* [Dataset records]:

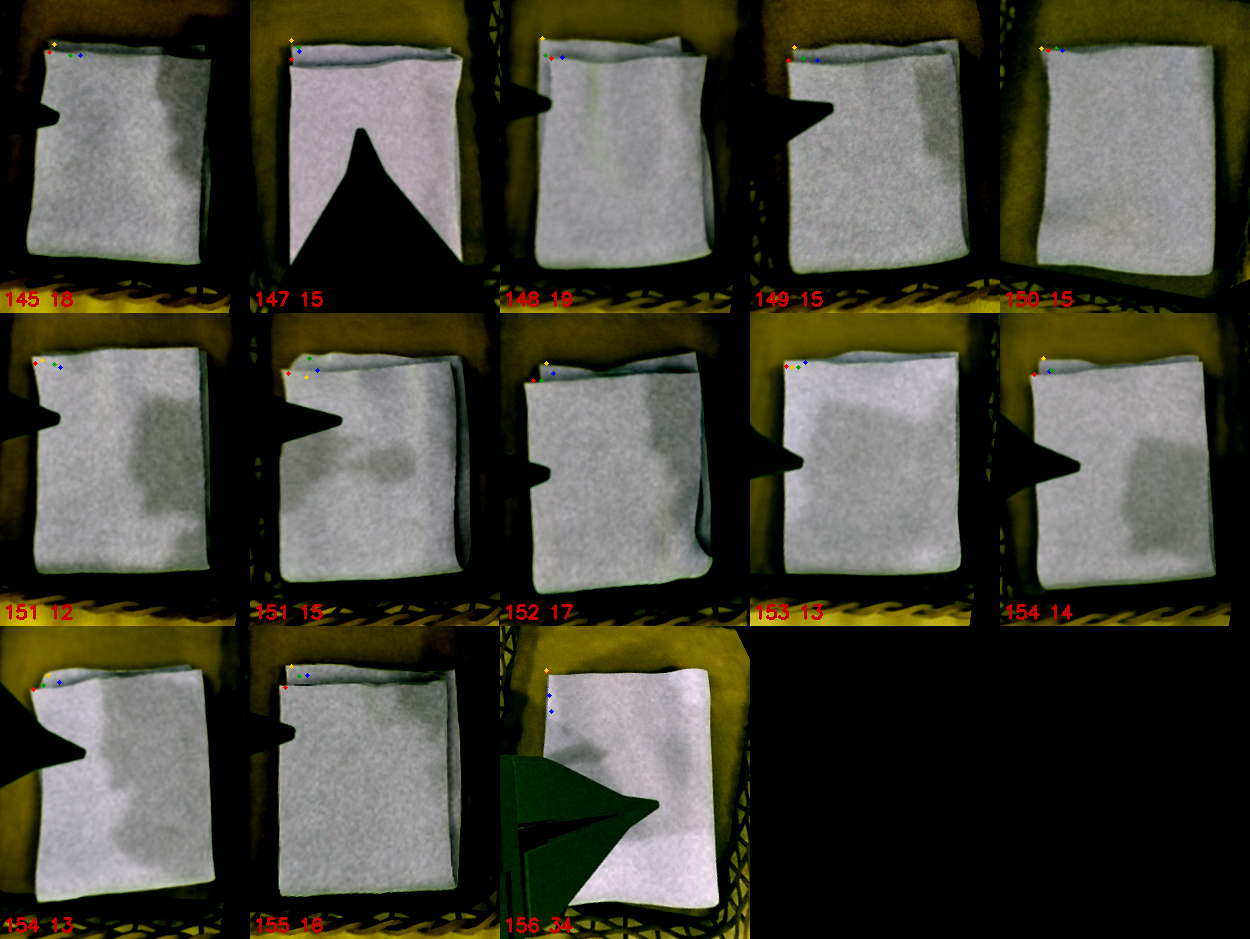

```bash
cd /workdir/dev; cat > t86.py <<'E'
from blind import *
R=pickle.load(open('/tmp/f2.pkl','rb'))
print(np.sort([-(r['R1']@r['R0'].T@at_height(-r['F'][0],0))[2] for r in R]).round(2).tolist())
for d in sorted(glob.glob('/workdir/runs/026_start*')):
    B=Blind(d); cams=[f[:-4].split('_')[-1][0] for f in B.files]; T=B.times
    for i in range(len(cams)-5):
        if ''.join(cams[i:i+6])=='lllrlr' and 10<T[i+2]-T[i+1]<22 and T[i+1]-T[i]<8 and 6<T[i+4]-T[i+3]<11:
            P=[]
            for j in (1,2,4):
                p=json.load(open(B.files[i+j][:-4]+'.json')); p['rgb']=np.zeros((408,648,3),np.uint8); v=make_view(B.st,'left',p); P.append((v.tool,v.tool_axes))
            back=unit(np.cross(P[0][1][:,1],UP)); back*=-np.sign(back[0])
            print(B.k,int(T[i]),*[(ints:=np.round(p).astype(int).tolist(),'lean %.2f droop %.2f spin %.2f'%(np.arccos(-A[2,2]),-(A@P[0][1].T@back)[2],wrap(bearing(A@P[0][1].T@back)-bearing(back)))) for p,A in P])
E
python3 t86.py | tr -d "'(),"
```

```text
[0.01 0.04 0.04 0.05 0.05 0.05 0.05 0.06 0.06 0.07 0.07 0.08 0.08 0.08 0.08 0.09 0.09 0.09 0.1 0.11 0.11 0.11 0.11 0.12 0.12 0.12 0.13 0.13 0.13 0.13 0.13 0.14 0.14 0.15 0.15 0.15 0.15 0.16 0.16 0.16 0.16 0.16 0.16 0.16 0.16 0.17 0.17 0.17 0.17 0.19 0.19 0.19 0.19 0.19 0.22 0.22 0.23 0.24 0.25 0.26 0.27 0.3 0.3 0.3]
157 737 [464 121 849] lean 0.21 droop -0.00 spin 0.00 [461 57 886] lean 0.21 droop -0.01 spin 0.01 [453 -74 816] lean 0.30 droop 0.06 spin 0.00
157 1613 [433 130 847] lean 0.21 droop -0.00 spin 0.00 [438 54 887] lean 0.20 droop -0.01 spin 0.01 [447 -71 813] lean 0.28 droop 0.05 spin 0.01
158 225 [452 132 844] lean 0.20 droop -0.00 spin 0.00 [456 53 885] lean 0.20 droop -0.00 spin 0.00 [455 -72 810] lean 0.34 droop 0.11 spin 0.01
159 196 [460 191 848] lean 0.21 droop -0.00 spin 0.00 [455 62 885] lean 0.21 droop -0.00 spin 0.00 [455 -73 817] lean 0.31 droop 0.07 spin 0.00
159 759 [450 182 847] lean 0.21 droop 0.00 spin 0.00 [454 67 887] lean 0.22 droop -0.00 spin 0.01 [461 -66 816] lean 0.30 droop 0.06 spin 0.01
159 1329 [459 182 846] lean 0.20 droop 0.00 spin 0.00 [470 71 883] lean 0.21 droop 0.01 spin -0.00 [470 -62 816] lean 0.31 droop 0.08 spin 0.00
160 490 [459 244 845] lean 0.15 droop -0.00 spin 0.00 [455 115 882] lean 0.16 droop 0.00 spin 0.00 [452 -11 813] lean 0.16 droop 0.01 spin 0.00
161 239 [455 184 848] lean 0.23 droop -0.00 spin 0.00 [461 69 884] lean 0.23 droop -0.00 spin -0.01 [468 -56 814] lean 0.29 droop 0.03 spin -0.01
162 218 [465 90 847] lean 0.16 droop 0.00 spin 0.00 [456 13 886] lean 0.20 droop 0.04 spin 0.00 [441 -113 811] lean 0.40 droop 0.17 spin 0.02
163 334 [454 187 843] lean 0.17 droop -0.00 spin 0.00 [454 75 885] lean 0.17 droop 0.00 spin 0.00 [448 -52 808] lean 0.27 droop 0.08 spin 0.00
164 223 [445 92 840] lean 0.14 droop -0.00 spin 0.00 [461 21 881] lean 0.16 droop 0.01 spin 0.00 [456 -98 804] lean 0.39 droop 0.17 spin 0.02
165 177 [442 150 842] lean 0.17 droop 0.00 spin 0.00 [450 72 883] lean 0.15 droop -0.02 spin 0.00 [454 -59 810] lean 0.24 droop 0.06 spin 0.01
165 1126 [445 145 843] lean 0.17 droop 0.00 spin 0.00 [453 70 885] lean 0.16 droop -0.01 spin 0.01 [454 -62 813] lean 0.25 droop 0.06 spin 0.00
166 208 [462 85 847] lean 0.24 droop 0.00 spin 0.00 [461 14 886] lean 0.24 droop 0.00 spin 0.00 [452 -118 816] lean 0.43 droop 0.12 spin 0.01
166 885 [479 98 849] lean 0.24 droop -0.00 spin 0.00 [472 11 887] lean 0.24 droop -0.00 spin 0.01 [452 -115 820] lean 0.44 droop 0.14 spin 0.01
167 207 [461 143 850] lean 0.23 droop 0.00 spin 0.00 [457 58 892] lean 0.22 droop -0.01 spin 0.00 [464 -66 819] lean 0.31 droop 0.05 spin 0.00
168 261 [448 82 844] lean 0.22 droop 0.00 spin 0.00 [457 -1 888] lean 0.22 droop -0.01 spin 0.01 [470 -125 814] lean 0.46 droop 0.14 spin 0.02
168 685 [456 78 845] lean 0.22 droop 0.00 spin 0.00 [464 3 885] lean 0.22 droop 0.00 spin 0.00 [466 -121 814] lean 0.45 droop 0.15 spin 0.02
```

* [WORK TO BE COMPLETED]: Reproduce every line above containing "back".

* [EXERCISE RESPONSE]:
            back=unit(np.cross(P[0][1][:,1],UP)); back*=-np.sign(back[0])
            print(B.k,int(T[i]),*[(ints:=np.round(p).astype(int).tolist(),'lean %.2f droop %.2f spin %.2f'%(np.arccos(-A[2,2]),-(A@P[0][1].T@back)[2],wrap(bearing(A@P[0][1].T@back)-bearing(back)))) for p,A in P])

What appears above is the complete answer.